Он приходил к ней, но редко. Тяжело опускался рядом на примятое сено, дочка больше не пахла душицей и луговой свежестью. Вдыхал кислый запах коровы, мерно жующей сено. Приносил ей гостинцы, пряники или конфеты, она молча принимала из его рук и жевала безучастно. Однажды он ссыпал ей в подол леденцы, заставив поднять горшок, и увидел, что она на сносях.
«Беда, мать, беда», – рассказал он жене, та ойкнула, закрыла руками лицо. «Кто обидчик, кто же, господи», – запричитала. Он тяжело отвернулся, глядя в окно, залитое дождем. Жена тихо всхлипывала. «Кто обидчик, кто обидчик, вот заладила, дура», – рявкнул он на жену. – «Известно кто, леший».
Скоро ее торчащий живот стал заметен всем. Но она словно не смыслила ничего, быстро съедала все, что ей оставляли, иногда ластилась, подползала, прижималась к его ноге, как собачонка, он дергал ногой, уходил, потом долго стоял за воротами, курил самокрутку. Мальчишки свистели и швыряли камни через забор: «Эй, лешего невеста, в кухарках, поди, у него жила? Всего-то и приданого дали за тобой битый горшок! Зато в кузове принесла!».
Старухи говорили, что ребенка, прижитого от лешего, нельзя оставлять в доме. Они твердили, что это обменыш, такие дети рождаются уродливыми, большеголовыми, ничему не учатся, а едят прорву, не успеваешь подносить. Коли не успеешь вовремя наварить каши, такой оборотень и тебя съест, и семью. Старшие сестры верили, шарахались от нее, умоляли отца что-нибудь сделать, пока не поздно.

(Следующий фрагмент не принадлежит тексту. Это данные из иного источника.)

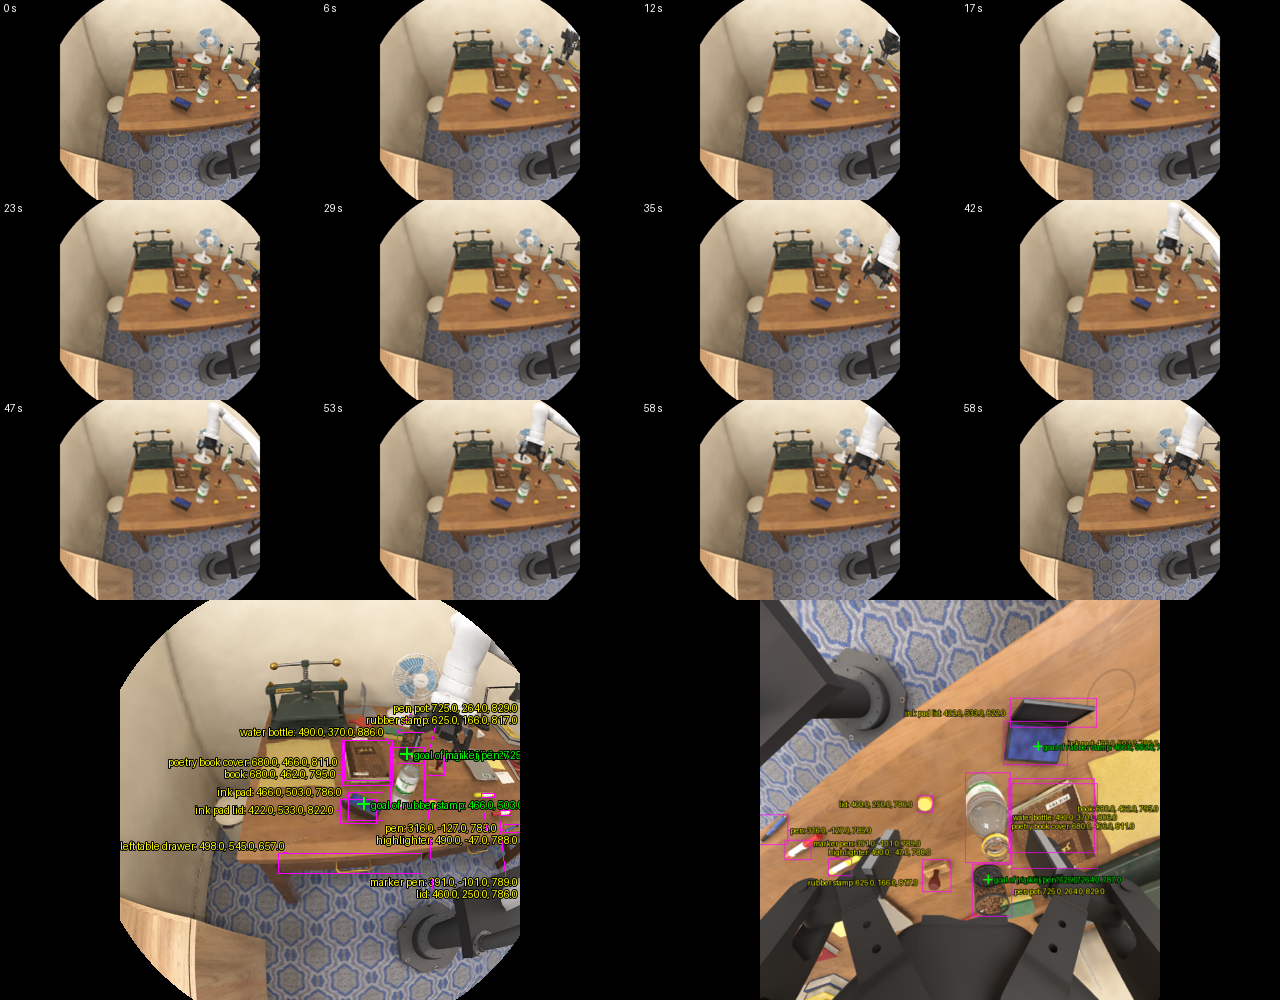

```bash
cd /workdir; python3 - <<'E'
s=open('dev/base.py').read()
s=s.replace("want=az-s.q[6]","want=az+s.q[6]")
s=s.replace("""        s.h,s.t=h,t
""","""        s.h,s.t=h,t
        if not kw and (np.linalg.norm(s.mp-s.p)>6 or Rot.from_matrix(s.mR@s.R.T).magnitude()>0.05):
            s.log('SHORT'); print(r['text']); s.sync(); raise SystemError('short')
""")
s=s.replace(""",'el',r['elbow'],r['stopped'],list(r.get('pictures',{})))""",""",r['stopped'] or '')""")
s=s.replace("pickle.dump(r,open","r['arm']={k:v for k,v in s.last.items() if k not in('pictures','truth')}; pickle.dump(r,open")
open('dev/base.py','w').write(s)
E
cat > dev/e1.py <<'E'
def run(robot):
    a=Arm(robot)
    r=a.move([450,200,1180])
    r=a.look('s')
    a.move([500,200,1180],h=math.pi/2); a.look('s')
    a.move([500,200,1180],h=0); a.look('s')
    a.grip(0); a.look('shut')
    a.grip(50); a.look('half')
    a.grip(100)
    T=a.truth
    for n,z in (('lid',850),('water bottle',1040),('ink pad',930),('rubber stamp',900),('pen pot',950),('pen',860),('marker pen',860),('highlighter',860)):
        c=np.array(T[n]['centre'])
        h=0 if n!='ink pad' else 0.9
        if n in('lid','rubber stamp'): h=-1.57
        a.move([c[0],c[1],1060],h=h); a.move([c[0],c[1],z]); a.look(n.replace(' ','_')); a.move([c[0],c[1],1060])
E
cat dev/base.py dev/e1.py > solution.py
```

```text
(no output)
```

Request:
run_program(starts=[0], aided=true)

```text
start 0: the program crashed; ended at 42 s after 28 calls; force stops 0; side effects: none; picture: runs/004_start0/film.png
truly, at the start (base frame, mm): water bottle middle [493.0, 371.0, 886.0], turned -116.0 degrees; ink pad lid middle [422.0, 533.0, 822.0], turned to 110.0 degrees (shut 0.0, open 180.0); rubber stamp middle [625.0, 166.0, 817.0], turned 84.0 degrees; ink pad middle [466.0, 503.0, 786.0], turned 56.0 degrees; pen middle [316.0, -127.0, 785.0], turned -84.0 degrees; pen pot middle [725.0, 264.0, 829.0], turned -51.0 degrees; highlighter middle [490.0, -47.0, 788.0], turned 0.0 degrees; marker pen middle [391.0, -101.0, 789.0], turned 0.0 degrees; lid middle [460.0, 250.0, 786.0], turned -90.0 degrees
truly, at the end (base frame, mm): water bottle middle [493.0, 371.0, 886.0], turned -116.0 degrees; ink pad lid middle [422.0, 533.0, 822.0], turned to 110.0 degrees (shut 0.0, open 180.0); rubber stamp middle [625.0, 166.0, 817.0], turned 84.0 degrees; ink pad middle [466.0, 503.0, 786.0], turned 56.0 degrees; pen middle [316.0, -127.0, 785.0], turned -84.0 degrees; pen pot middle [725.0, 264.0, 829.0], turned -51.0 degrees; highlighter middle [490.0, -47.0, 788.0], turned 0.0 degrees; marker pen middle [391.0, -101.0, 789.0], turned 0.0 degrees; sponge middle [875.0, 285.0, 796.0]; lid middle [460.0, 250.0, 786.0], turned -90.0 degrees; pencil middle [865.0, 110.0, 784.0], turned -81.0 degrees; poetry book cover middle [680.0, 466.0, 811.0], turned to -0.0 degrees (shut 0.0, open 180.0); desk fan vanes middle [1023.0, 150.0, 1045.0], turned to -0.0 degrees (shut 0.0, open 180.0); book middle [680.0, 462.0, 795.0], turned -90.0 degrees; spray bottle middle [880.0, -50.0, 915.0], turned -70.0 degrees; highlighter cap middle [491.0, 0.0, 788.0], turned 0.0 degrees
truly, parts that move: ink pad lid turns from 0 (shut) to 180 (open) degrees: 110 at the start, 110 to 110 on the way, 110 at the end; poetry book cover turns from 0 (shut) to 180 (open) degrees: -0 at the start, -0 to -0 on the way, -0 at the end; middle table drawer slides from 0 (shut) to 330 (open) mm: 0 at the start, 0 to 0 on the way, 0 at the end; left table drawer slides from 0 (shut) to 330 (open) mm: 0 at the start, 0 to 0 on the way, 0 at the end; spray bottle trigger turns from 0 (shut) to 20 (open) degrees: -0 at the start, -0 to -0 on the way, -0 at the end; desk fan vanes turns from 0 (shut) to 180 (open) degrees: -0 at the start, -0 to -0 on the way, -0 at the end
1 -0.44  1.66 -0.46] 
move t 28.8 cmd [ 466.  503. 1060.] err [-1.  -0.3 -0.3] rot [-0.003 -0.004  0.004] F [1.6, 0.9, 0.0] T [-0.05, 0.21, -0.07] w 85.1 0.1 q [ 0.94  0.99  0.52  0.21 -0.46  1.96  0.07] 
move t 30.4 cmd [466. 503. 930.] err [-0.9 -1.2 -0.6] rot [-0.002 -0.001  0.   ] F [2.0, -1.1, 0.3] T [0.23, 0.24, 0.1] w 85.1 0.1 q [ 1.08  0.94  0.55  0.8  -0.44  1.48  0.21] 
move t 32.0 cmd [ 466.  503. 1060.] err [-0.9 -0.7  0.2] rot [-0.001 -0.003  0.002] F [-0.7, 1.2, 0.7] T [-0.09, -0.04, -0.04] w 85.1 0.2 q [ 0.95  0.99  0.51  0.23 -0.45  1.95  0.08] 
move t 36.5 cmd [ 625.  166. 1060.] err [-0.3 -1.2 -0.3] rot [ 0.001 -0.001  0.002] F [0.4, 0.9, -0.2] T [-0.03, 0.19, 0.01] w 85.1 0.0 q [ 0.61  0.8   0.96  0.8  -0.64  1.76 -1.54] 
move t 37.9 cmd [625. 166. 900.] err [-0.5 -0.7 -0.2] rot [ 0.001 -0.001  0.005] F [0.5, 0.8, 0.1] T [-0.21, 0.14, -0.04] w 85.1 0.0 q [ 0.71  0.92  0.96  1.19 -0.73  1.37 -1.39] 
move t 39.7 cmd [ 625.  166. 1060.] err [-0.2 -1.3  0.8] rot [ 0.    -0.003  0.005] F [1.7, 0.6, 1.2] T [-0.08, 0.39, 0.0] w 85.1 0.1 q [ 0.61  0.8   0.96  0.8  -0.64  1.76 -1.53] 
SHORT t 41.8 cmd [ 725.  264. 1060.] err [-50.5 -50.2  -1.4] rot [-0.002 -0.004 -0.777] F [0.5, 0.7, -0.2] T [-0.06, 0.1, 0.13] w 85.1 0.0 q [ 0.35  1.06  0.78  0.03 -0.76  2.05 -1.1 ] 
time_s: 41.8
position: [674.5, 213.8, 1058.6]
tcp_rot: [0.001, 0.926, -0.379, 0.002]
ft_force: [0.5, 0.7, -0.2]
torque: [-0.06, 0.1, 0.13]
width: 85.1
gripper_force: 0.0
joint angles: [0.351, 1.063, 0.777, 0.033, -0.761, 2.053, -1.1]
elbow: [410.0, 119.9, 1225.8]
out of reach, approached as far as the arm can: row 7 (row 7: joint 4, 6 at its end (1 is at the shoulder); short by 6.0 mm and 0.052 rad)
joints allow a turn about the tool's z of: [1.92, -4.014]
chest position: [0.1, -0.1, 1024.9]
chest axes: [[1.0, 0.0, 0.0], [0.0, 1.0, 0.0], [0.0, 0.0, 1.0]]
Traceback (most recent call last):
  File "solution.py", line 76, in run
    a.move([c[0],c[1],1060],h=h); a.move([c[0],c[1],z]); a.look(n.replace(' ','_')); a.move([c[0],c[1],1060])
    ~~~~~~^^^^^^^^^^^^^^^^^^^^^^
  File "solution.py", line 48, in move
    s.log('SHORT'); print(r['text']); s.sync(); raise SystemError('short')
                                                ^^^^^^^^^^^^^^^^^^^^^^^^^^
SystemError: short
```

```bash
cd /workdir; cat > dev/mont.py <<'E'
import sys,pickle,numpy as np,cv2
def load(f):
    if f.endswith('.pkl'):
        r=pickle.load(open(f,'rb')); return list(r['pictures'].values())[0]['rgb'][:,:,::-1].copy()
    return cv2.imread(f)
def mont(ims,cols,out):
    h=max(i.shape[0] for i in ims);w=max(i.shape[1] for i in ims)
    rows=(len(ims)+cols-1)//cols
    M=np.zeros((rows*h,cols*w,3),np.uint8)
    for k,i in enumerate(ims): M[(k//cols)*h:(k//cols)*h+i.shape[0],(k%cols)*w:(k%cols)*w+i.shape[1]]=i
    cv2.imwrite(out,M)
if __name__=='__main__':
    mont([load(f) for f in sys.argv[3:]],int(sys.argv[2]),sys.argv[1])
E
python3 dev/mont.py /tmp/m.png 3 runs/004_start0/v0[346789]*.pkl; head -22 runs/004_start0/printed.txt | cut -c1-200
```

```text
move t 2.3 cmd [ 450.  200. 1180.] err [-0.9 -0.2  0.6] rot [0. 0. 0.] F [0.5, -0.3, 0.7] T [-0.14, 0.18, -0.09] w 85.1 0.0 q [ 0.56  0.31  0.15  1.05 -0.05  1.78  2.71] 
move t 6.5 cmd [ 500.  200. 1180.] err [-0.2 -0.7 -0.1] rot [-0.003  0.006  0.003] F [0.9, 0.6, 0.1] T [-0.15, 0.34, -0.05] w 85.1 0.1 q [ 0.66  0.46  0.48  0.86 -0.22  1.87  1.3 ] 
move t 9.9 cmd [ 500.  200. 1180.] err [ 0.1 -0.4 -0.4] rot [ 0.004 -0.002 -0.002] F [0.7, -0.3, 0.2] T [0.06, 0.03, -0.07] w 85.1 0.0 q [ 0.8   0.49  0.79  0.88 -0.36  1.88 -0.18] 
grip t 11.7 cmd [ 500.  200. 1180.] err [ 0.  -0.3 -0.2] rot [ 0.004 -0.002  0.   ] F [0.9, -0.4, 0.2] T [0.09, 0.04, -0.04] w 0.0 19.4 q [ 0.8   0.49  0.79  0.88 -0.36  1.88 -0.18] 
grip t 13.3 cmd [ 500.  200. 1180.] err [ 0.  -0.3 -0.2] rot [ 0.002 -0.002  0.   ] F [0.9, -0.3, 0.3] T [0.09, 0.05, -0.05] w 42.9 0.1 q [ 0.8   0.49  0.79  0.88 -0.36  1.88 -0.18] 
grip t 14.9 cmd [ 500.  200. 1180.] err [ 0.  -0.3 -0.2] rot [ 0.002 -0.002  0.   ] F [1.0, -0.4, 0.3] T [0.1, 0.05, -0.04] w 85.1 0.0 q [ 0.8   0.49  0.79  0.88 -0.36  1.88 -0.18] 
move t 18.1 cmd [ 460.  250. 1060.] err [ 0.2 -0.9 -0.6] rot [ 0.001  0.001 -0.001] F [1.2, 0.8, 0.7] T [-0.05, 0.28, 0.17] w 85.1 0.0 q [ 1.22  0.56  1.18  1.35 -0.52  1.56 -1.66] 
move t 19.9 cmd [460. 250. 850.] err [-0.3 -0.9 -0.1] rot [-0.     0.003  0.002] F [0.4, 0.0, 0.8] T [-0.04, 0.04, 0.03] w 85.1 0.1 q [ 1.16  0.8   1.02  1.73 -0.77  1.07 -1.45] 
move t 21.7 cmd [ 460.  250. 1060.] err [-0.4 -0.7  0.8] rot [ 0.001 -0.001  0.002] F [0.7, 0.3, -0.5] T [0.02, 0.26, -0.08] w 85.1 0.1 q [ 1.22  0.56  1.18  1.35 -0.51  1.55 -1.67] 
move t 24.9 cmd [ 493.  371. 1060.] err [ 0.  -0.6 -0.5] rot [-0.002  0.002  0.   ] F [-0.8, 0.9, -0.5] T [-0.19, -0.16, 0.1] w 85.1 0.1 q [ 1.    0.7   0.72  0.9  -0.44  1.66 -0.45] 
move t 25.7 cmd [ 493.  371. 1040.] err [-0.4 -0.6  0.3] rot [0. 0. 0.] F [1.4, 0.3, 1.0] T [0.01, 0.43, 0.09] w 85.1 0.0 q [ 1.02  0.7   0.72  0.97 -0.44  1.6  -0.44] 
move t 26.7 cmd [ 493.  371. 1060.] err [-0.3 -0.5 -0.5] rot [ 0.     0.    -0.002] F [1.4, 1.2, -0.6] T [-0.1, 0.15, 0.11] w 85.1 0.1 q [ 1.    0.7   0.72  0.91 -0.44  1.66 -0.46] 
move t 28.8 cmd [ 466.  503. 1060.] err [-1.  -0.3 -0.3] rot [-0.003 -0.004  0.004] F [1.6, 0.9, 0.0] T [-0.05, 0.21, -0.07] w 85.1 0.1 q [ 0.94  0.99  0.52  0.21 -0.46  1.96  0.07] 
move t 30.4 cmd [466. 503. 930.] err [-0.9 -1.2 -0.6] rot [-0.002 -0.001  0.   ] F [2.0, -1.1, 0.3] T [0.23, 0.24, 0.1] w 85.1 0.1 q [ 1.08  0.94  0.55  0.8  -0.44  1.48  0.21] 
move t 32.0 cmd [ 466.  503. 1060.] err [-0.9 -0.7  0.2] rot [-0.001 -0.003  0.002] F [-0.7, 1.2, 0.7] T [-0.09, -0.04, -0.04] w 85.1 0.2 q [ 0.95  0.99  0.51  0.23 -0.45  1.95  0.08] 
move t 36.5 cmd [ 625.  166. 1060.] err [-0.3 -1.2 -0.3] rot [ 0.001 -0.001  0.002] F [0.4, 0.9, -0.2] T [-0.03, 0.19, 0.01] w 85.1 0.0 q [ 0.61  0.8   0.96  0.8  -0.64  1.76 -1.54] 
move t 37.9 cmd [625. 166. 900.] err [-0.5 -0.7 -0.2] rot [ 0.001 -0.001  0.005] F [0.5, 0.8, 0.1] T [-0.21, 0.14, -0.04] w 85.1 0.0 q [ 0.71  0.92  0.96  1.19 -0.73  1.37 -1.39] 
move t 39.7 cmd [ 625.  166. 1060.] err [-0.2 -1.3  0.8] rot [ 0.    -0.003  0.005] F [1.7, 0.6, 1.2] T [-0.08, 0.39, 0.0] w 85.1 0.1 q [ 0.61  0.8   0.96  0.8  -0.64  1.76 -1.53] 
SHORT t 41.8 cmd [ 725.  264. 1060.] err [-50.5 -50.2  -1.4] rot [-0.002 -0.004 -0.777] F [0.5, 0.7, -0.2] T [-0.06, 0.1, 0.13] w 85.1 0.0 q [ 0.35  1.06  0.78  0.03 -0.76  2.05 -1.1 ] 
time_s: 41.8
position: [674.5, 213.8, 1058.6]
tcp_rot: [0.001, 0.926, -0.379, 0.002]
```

– А вы, тятенька, как родит она, – жарко шептала старшая, давно заневестившаяся, румяная и дебелая, – посадите ее в телегу да отвезите в лес. Пусть возвращается, откуда пришла. Из-за нее нас замуж не берут!
Мать причитала и падала на колени перед иконами.
– Верните, тятенька, лешему его кралю, – злобно скалясь, говорили дочки, наступая на него, уперев руки в крутые бока. – Верни! Верни!
– А ну цыц! – стукнул он кулаком по столу.
– Отвези ее на погибель. Брось в глухом лесу, чтобы дорогу домой не нашла. И сразу с ребенком, обменышем. Может, им там и лучше будет, с лешим-то, – нашептывал ему голос в голове.
Он свернул самокрутку, посмотрел на небо, звезд высыпало, к холодам. Он поежился, поднял ворот, вернулся в избу. А на следующий день дочка родила.
Она страшно кричала, катаясь по сену в хлеву, они с женой заперли двери на засов, подняли отяжелевшее тело, перенесли на лавку, под образа. Она каталась в исступлении, словно терзал ее то ли бес, то ли леший. Повитуха, до черноты древняя старуха со скрюченными пальцами, пользовавшая всех баб в деревне, пришла нескоро, когда все уж почти было кончено. Дочка металась в бреду, разжав пальцы, битый горшок раскололся на черепки, ударившись об пол, а руки плетями свесились с лавки.
«Должно, отходит», – сказала повитуха, наклоняясь над ней с лампадкой. Сестры и мать отступили, мелко крестясь. Его не хотели пускать, но он все равно подошел, глянул на дочку поверх голов – ее лицо на мгновение стало прежним, молочной белизны лоб, закатившиеся огромные глаза. Она раскрыла искаженный судорогой рот, как рыба, выброшенная на берег. Он зажал уши руками, будто она кричала, но не было ни криков, ни младенческого писка, одна звенящая тишина. Он так и простоял в сенях за дверями, закрыв уши, не в силах двинуться из-за судороги, которая свела тело.
Дочка родила мертвого, но не уродца, зря их пугали обжорством и большой головой. Младенчик был маленький, синий, ножки и ручки как лягушачьи лапки, разок вздохнул и помер. Повитуха и заниматься им не стала, рукой махнула: «Не жилец». Его положили на лавку, завернув в тряпицу, а дочка, прометавшись неделю в бреду, выжила.
«Вот бы наоборот», – прочитал он на лицах жены и дочерей. Она бы развязала всех, а мальчишечку оставили, чай, родная кровь, был бы работник, вырастили бы и оженили.
Родив, она перестала спать в хлеву, а перебралась в избу, правда не к сестрам в светелку, а сидела, поджав ноги, в чулане на сундуке, где хранилось ее приданое, только кому оно теперь. Мать откинула крышку, перебрала холстины да раздала сестрам.